Technically, It’s Not Punishment

Months after charges were dropped against most of the (allegedly) unruly kids on their way to an (alleged) gangster’s funeral in Bushwick last May, the kids seem to be “disturbing the peace” again. This time they’ve created some discord between Brooklyn DA Charles Hynes and New York Times columnist Bob Herbert. Herbert said in his column that these kids are “not gangsters… not out of control” and accused Hynes of perpetuating “the canard” that they were. Hynes went on the Brian Lehrer Show and called Herbert “naïve” and derided him for using the word “canard.”

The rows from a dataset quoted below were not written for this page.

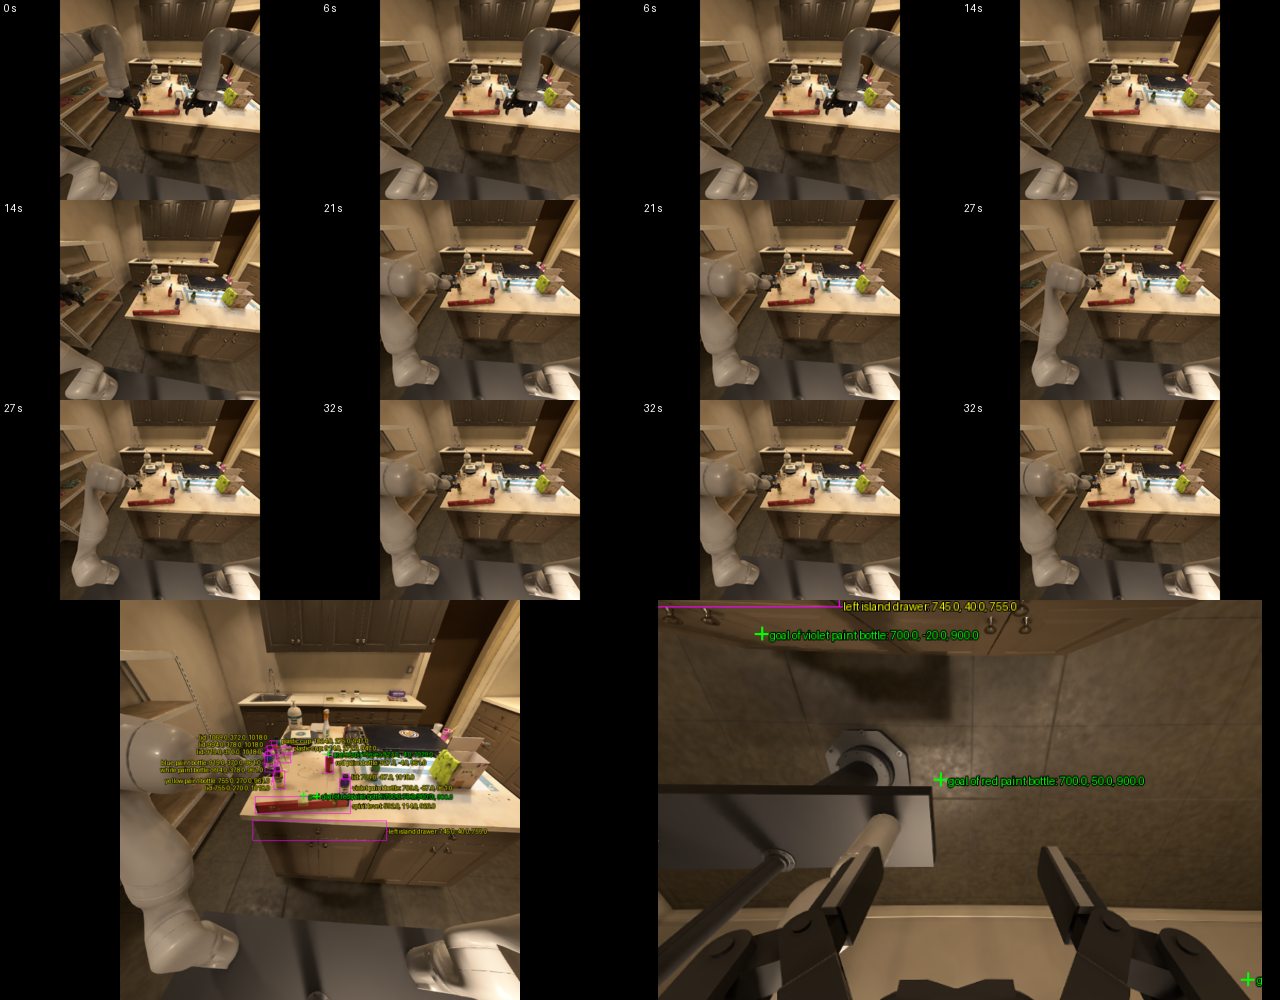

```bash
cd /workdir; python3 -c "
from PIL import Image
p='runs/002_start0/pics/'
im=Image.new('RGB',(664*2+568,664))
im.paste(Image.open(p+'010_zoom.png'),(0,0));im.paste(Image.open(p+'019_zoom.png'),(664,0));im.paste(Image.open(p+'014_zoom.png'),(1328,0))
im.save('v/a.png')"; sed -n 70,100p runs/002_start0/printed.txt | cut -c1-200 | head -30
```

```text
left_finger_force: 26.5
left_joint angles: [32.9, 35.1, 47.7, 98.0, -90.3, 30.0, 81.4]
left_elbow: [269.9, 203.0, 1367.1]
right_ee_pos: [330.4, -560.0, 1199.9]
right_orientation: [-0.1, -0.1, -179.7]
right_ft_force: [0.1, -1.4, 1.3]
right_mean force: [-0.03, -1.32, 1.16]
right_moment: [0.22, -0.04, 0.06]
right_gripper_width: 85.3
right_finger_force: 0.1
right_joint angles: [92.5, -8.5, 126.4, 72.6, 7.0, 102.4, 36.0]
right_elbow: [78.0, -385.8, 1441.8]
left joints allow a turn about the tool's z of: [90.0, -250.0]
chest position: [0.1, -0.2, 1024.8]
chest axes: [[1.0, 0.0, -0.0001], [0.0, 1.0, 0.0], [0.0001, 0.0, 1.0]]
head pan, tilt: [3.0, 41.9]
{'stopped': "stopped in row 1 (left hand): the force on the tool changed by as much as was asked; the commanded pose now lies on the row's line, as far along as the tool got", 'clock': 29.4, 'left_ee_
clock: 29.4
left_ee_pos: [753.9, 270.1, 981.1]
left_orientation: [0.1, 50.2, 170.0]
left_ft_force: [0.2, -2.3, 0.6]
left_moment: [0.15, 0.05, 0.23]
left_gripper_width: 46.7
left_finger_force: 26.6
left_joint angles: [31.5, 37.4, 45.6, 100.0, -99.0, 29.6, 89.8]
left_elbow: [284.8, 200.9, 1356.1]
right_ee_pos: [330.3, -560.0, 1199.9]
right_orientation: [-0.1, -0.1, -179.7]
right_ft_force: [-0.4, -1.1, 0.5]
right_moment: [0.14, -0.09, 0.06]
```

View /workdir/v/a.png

Hynes expressed “surprise” that a “bright fellow” like Herbert missed the distinction between a community service order (with a sealed record) and a plea bargain that would leave a “blot” on a kid’s record (as Herbert had suggested in his column). But seizing on this technical misunderstanding misses the real point: why, in the absence of evidence, should the kids be required to accept anything punitive, even “mere” community service that no one’s ever allowed to ask about? Herbert asked, “why should it take more than nine months to resolve charges of unlawful assembly and disorderly conduct?” Without accepting his conclusions, I think these are fair questions to raise.

Hynes is right: “Bob Herbert is not a lawyer.” But I wouldn’t hold that against him.